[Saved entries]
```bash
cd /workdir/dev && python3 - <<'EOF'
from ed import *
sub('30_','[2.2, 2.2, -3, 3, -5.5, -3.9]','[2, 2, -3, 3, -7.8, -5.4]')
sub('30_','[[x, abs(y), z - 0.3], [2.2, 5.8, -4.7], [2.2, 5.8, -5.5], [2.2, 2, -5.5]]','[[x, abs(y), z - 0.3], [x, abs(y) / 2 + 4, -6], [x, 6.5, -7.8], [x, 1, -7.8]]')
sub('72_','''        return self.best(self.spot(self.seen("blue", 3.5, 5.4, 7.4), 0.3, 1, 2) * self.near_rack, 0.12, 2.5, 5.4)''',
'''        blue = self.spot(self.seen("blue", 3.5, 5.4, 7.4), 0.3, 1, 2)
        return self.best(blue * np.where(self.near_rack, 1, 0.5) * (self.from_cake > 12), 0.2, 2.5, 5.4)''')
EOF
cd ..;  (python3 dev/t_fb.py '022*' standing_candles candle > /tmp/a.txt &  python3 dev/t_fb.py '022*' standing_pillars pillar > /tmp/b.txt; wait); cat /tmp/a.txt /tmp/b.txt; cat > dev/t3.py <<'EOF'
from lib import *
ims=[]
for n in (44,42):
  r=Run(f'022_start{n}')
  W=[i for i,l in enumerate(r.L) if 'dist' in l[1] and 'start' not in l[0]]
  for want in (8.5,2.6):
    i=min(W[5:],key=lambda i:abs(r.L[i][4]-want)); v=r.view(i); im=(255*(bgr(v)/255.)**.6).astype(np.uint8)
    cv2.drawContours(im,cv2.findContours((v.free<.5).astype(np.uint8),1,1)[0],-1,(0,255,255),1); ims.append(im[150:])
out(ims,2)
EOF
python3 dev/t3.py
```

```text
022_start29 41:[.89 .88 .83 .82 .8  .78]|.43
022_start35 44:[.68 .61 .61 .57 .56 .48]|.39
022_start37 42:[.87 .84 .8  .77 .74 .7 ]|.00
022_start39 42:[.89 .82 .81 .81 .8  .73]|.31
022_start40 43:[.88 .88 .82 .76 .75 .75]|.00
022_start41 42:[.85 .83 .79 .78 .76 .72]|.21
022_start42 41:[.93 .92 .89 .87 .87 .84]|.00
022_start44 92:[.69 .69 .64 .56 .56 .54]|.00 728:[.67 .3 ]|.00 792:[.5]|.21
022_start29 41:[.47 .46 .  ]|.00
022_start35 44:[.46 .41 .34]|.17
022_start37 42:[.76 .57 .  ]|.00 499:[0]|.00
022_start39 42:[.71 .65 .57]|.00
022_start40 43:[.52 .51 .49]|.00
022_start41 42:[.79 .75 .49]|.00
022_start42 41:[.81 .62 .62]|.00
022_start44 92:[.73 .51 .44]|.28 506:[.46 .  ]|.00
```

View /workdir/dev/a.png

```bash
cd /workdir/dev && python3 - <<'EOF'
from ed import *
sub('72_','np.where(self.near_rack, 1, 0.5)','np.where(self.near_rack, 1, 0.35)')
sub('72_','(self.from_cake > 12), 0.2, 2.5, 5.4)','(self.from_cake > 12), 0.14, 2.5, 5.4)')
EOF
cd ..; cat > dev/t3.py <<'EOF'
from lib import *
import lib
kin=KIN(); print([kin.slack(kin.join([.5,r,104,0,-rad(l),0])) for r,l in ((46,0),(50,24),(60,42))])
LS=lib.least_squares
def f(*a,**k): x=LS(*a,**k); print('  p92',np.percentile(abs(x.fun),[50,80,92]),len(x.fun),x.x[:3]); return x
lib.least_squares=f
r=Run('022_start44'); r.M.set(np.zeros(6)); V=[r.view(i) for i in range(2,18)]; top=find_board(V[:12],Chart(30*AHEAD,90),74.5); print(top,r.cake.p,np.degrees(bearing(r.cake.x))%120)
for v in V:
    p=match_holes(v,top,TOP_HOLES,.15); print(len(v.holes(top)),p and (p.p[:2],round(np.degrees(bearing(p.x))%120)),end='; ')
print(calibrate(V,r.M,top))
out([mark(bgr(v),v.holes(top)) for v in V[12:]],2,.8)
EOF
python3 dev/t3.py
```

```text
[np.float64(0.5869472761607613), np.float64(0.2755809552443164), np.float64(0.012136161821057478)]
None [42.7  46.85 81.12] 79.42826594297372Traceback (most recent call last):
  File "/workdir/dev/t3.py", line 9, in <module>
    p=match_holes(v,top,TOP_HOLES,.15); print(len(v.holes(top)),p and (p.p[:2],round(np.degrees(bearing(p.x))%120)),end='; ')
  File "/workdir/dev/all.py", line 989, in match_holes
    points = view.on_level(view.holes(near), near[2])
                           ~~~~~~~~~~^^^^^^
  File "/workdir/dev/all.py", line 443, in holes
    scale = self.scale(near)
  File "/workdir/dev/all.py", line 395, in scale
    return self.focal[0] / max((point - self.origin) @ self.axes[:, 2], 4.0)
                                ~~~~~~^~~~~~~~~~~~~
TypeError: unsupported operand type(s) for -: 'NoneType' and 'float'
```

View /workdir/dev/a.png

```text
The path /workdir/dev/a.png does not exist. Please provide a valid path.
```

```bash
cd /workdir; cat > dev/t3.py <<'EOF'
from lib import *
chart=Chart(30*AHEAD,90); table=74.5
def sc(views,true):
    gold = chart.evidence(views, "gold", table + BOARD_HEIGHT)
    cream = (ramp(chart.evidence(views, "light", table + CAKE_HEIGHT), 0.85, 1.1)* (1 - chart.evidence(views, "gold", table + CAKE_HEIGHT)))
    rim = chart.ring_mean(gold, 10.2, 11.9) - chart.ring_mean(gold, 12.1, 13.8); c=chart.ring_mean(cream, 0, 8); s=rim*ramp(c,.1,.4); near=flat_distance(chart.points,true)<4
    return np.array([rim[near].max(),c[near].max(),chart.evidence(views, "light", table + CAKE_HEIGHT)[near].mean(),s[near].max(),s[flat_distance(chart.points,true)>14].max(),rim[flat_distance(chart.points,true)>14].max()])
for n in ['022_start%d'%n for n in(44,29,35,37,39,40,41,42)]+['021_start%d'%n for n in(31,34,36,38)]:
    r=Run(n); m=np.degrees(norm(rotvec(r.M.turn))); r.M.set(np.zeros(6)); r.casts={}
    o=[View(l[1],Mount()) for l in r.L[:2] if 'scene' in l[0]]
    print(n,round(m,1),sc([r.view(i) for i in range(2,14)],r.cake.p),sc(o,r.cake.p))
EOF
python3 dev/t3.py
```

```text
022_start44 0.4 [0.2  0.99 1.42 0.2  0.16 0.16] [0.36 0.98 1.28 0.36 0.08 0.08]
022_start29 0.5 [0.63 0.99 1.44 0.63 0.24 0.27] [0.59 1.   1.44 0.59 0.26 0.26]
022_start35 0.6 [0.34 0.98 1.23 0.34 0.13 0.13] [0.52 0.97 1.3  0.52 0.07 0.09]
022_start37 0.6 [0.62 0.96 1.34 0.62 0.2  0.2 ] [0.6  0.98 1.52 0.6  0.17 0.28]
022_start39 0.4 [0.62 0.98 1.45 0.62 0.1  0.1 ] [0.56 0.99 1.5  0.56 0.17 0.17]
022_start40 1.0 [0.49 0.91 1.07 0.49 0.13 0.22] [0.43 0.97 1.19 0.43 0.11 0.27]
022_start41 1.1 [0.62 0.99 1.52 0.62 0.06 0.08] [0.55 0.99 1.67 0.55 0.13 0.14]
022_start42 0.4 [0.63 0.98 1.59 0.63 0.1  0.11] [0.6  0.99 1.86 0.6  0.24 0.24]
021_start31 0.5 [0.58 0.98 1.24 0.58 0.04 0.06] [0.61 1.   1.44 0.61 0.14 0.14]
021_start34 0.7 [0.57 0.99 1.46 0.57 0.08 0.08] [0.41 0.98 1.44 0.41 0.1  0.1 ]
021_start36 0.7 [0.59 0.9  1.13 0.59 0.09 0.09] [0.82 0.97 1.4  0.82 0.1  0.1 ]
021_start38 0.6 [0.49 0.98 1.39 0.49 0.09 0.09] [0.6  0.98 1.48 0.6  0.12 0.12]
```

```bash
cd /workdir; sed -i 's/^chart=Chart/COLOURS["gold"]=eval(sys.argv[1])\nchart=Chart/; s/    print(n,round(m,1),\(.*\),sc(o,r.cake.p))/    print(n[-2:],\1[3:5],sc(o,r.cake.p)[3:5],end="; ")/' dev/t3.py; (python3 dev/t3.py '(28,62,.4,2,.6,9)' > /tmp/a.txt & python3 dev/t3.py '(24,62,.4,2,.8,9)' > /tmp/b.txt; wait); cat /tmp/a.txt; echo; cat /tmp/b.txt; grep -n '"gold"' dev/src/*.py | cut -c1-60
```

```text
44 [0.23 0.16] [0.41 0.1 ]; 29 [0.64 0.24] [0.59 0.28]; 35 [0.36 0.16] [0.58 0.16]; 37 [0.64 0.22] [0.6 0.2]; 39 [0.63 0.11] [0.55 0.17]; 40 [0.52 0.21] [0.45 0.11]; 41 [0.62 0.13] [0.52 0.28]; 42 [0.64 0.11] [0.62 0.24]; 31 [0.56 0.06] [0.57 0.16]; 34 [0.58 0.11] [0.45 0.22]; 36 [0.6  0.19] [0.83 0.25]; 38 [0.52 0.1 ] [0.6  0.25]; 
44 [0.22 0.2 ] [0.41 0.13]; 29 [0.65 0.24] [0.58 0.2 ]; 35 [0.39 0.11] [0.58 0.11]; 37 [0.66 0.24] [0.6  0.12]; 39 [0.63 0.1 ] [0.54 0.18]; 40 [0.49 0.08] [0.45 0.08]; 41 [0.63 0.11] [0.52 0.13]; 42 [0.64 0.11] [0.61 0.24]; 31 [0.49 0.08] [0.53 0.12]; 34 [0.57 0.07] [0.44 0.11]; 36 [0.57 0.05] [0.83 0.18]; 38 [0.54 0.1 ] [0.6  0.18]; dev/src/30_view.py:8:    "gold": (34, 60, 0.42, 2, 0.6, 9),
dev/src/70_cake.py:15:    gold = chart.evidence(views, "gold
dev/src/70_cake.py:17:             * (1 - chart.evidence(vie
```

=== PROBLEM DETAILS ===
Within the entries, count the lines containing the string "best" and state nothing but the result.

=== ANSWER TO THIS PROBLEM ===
2